Quanto ao requisito de legitimidade destacamos a necessidade de avaliações e conselhos externos de supervisão – Oversight Board e para fins de legitimidade e independência apontamos os seguintes critérios:

Autonomia institucional (não subordinados à empresa auditada ou governo regulado);

Diversidade de composição (representação de grupos sociais, técnicos, éticos e jurídicos);

Transparência (relatórios públicos, critérios de decisão claros);

Capacidade técnica (acesso a dados, especialistas e infraestrutura);

Mandato legal ou social claro (reconhecido por lei, tratado ou estatuto público);

Poder de recomendação ou sanção (ou ambos, conforme estrutura).

Importante também destacar que o sistema de auditoria deverá se tornar obrigatório e procedimentalizado, com requisitos essenciais sendo exigido via legislação, com enforcement, não sendo suficiente, em especial quanto a riscos altos de aplicações de IA, as auditorias algorítmicas de primeira ou segunda parte, sendo essencial que nestes casos sejam exigidas auditorias de terceira parte.
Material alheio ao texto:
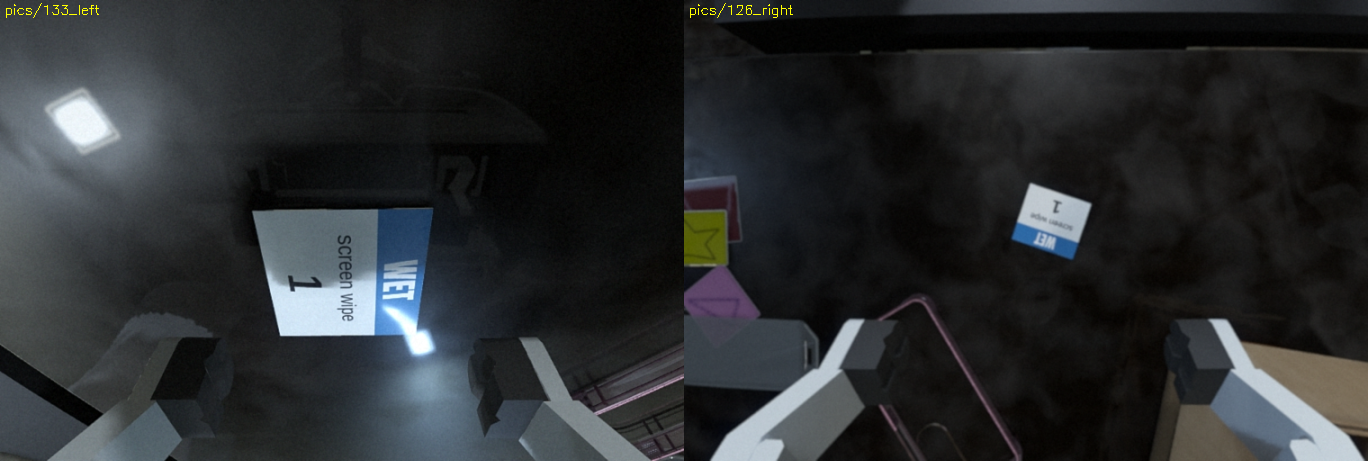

As auditorias de primeira parte são internas, conduzidas por equipes dentro da própria organização para revisar ferramentas criadas internamente, sendo que a grande maioria da indústria tecnológica já criou e até licenciou suas próprias ferramentas e mecanismos de auditoria, podendo ser citadas Microsoft, Salesforce, Google, Meta, Twitter, IBM e Amazon; já as auditorias de segunda parte envolvem fornecedores contratados que oferecem “auditoria como serviço”, a exemplo de empresas de consultoria tradicionais como PwC e Deloitte, além de um número crescente de empreendimentos independentes (com ou sem fins lucrativos) especializados em certos tipos de auditoria. Já as auditorias de terceira parte são conduzidas por jornalistas, pesquisadores independentes ou entidades sem relação contratual com o alvo da auditoria, a exemplo da auditoria do ProPublica sobre tecnologias de policiamento preditivo nos EUA – o sistema COMPAS.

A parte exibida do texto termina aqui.